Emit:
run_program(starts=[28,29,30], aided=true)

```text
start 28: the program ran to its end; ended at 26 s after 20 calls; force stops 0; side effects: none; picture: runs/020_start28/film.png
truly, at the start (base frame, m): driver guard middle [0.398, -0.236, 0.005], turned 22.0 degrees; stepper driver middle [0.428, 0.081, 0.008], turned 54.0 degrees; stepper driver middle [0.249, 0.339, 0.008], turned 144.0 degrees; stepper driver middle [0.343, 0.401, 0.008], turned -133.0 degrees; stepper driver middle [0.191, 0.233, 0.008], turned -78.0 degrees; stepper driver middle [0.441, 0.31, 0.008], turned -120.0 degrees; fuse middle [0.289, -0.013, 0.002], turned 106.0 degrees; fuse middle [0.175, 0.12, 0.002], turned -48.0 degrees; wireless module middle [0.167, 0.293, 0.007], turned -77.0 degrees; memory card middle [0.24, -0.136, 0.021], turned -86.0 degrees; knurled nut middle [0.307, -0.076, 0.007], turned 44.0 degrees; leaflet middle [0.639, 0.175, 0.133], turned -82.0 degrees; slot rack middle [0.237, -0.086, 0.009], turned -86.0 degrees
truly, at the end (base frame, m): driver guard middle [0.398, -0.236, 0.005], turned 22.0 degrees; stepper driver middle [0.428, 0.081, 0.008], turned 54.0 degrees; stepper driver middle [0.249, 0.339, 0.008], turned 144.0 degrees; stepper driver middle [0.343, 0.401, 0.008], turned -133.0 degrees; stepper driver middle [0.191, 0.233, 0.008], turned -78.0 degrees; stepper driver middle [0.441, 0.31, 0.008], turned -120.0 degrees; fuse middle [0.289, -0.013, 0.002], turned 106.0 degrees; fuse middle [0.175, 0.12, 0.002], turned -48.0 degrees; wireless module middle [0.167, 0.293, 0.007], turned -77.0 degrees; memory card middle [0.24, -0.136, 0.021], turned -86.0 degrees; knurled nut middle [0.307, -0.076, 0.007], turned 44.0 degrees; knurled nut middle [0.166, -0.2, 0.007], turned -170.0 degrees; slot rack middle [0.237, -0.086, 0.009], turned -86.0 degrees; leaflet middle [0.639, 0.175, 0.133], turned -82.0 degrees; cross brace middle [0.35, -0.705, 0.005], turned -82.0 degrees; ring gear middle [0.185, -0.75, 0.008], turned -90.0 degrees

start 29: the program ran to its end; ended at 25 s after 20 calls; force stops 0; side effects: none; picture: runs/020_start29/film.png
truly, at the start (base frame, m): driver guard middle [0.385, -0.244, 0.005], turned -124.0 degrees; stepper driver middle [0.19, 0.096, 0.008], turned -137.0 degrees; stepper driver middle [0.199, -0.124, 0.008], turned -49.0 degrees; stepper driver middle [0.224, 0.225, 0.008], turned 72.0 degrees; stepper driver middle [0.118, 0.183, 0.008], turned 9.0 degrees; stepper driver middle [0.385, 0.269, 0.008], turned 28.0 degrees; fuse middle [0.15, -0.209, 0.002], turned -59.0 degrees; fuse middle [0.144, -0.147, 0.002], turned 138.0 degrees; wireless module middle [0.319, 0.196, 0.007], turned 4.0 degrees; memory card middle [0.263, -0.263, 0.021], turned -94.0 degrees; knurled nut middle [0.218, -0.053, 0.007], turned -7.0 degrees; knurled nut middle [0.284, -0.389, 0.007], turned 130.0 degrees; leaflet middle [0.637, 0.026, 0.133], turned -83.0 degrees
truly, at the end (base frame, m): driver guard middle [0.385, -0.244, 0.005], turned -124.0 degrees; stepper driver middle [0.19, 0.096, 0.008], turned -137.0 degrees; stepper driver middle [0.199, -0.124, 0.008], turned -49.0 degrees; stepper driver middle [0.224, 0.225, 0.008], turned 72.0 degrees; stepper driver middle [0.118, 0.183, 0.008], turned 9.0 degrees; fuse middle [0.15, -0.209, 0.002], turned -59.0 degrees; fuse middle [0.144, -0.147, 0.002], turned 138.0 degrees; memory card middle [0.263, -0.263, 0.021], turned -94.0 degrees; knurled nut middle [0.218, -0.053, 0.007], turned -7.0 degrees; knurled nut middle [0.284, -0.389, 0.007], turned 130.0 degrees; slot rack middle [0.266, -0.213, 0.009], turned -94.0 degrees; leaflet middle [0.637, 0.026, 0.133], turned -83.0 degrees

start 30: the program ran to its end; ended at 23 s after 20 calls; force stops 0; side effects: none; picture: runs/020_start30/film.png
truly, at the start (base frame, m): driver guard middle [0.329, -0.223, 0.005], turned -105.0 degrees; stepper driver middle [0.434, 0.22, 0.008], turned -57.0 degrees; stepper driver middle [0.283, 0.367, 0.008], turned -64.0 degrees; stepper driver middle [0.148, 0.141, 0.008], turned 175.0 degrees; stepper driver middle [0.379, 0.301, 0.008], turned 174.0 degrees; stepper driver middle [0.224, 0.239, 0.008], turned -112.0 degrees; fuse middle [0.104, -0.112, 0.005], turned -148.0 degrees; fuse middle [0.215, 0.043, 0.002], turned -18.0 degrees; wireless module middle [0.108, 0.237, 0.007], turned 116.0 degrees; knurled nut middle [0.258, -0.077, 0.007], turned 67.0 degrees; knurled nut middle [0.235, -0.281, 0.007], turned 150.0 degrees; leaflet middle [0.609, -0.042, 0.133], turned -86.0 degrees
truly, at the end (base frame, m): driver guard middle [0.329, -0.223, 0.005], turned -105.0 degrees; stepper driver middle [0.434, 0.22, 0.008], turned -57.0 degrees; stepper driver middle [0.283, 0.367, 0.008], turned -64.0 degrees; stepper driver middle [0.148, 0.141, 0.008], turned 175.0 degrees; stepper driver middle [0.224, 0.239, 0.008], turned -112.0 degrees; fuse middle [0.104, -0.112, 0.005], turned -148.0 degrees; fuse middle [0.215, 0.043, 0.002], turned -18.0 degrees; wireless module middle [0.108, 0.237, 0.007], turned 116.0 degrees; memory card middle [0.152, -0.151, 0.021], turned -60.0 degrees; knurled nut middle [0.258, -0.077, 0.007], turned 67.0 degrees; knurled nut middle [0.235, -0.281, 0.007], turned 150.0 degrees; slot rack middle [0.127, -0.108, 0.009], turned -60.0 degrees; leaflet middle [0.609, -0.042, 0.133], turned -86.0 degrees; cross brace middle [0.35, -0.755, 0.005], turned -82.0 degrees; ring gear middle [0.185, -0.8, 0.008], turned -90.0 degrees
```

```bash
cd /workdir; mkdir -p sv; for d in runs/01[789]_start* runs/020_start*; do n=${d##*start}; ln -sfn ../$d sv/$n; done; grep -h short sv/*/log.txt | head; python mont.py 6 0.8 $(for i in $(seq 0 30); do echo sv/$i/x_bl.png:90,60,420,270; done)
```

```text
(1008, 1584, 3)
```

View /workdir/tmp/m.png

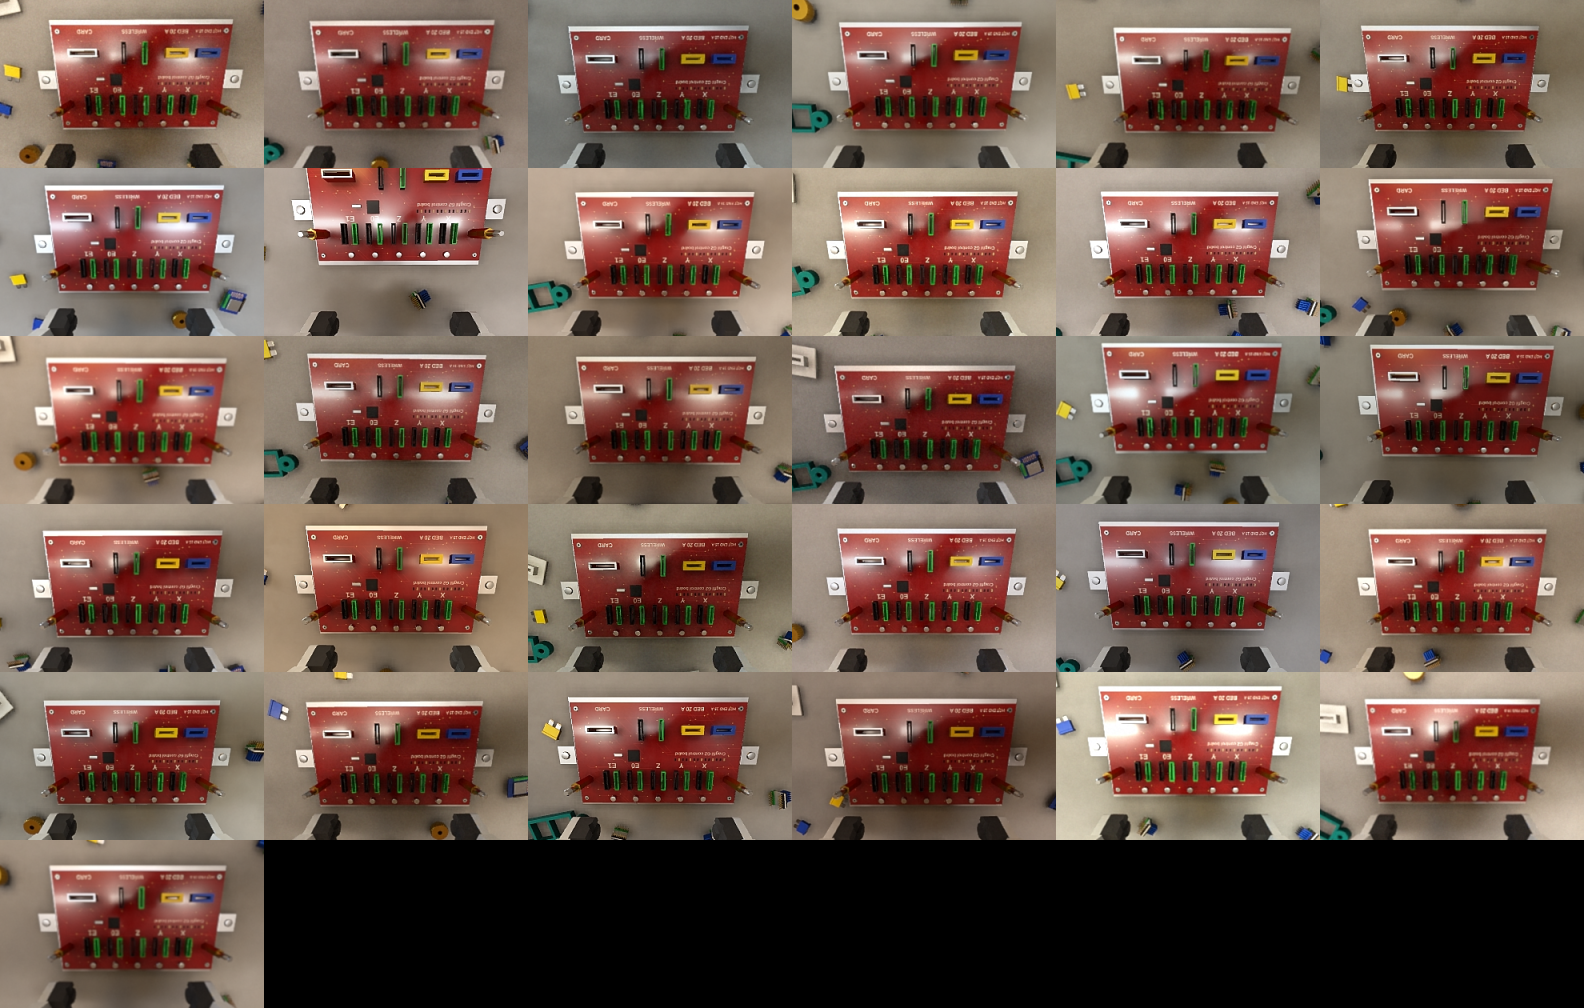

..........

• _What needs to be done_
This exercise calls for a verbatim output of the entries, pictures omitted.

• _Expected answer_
Emit:
run_program(starts=[28,29,30], aided=true)

```text
start 28: the program ran to its end; ended at 26 s after 20 calls; force stops 0; side effects: none; picture: runs/020_start28/film.png
truly, at the start (base frame, m): driver guard middle [0.398, -0.236, 0.005], turned 22.0 degrees; stepper driver middle [0.428, 0.081, 0.008], turned 54.0 degrees; stepper driver middle [0.249, 0.339, 0.008], turned 144.0 degrees; stepper driver middle [0.343, 0.401, 0.008], turned -133.0 degrees; stepper driver middle [0.191, 0.233, 0.008], turned -78.0 degrees; stepper driver middle [0.441, 0.31, 0.008], turned -120.0 degrees; fuse middle [0.289, -0.013, 0.002], turned 106.0 degrees; fuse middle [0.175, 0.12, 0.002], turned -48.0 degrees; wireless module middle [0.167, 0.293, 0.007], turned -77.0 degrees; memory card middle [0.24, -0.136, 0.021], turned -86.0 degrees; knurled nut middle [0.307, -0.076, 0.007], turned 44.0 degrees; leaflet middle [0.639, 0.175, 0.133], turned -82.0 degrees; slot rack middle [0.237, -0.086, 0.009], turned -86.0 degrees
truly, at the end (base frame, m): driver guard middle [0.398, -0.236, 0.005], turned 22.0 degrees; stepper driver middle [0.428, 0.081, 0.008], turned 54.0 degrees; stepper driver middle [0.249, 0.339, 0.008], turned 144.0 degrees; stepper driver middle [0.343, 0.401, 0.008], turned -133.0 degrees; stepper driver middle [0.191, 0.233, 0.008], turned -78.0 degrees; stepper driver middle [0.441, 0.31, 0.008], turned -120.0 degrees; fuse middle [0.289, -0.013, 0.002], turned 106.0 degrees; fuse middle [0.175, 0.12, 0.002], turned -48.0 degrees; wireless module middle [0.167, 0.293, 0.007], turned -77.0 degrees; memory card middle [0.24, -0.136, 0.021], turned -86.0 degrees; knurled nut middle [0.307, -0.076, 0.007], turned 44.0 degrees; knurled nut middle [0.166, -0.2, 0.007], turned -170.0 degrees; slot rack middle [0.237, -0.086, 0.009], turned -86.0 degrees; leaflet middle [0.639, 0.175, 0.133], turned -82.0 degrees; cross brace middle [0.35, -0.705, 0.005], turned -82.0 degrees; ring gear middle [0.185, -0.75, 0.008], turned -90.0 degrees

start 29: the program ran to its end; ended at 25 s after 20 calls; force stops 0; side effects: none; picture: runs/020_start29/film.png
truly, at the start (base frame, m): driver guard middle [0.385, -0.244, 0.005], turned -124.0 degrees; stepper driver middle [0.19, 0.096, 0.008], turned -137.0 degrees; stepper driver middle [0.199, -0.124, 0.008], turned -49.0 degrees; stepper driver middle [0.224, 0.225, 0.008], turned 72.0 degrees; stepper driver middle [0.118, 0.183, 0.008], turned 9.0 degrees; stepper driver middle [0.385, 0.269, 0.008], turned 28.0 degrees; fuse middle [0.15, -0.209, 0.002], turned -59.0 degrees; fuse middle [0.144, -0.147, 0.002], turned 138.0 degrees; wireless module middle [0.319, 0.196, 0.007], turned 4.0 degrees; memory card middle [0.263, -0.263, 0.021], turned -94.0 degrees; knurled nut middle [0.218, -0.053, 0.007], turned -7.0 degrees; knurled nut middle [0.284, -0.389, 0.007], turned 130.0 degrees; leaflet middle [0.637, 0.026, 0.133], turned -83.0 degrees
truly, at the end (base frame, m): driver guard middle [0.385, -0.244, 0.005], turned -124.0 degrees; stepper driver middle [0.19, 0.096, 0.008], turned -137.0 degrees; stepper driver middle [0.199, -0.124, 0.008], turned -49.0 degrees; stepper driver middle [0.224, 0.225, 0.008], turned 72.0 degrees; stepper driver middle [0.118, 0.183, 0.008], turned 9.0 degrees; fuse middle [0.15, -0.209, 0.002], turned -59.0 degrees; fuse middle [0.144, -0.147, 0.002], turned 138.0 degrees; memory card middle [0.263, -0.263, 0.021], turned -94.0 degrees; knurled nut middle [0.218, -0.053, 0.007], turned -7.0 degrees; knurled nut middle [0.284, -0.389, 0.007], turned 130.0 degrees; slot rack middle [0.266, -0.213, 0.009], turned -94.0 degrees; leaflet middle [0.637, 0.026, 0.133], turned -83.0 degrees

start 30: the program ran to its end; ended at 23 s after 20 calls; force stops 0; side effects: none; picture: runs/020_start30/film.png
truly, at the start (base frame, m): driver guard middle [0.329, -0.223, 0.005], turned -105.0 degrees; stepper driver middle [0.434, 0.22, 0.008], turned -57.0 degrees; stepper driver middle [0.283, 0.367, 0.008], turned -64.0 degrees; stepper driver middle [0.148, 0.141, 0.008], turned 175.0 degrees; stepper driver middle [0.379, 0.301, 0.008], turned 174.0 degrees; stepper driver middle [0.224, 0.239, 0.008], turned -112.0 degrees; fuse middle [0.104, -0.112, 0.005], turned -148.0 degrees; fuse middle [0.215, 0.043, 0.002], turned -18.0 degrees; wireless module middle [0.108, 0.237, 0.007], turned 116.0 degrees; knurled nut middle [0.258, -0.077, 0.007], turned 67.0 degrees; knurled nut middle [0.235, -0.281, 0.007], turned 150.0 degrees; leaflet middle [0.609, -0.042, 0.133], turned -86.0 degrees
truly, at the end (base frame, m): driver guard middle [0.329, -0.223, 0.005], turned -105.0 degrees; stepper driver middle [0.434, 0.22, 0.008], turned -57.0 degrees; stepper driver middle [0.283, 0.367, 0.008], turned -64.0 degrees; stepper driver middle [0.148, 0.141, 0.008], turned 175.0 degrees; stepper driver middle [0.224, 0.239, 0.008], turned -112.0 degrees; fuse middle [0.104, -0.112, 0.005], turned -148.0 degrees; fuse middle [0.215, 0.043, 0.002], turned -18.0 degrees; wireless module middle [0.108, 0.237, 0.007], turned 116.0 degrees; memory card middle [0.152, -0.151, 0.021], turned -60.0 degrees; knurled nut middle [0.258, -0.077, 0.007], turned 67.0 degrees; knurled nut middle [0.235, -0.281, 0.007], turned 150.0 degrees; slot rack middle [0.127, -0.108, 0.009], turned -60.0 degrees; leaflet middle [0.609, -0.042, 0.133], turned -86.0 degrees; cross brace middle [0.35, -0.755, 0.005], turned -82.0 degrees; ring gear middle [0.185, -0.8, 0.008], turned -90.0 degrees
```

```bash
cd /workdir; mkdir -p sv; for d in runs/01[789]_start* runs/020_start*; do n=${d##*start}; ln -sfn ../$d sv/$n; done; grep -h short sv/*/log.txt | head; python mont.py 6 0.8 $(for i in $(seq 0 30); do echo sv/$i/x_bl.png:90,60,420,270; done)
```

```text
(1008, 1584, 3)
```

View /workdir/tmp/m.png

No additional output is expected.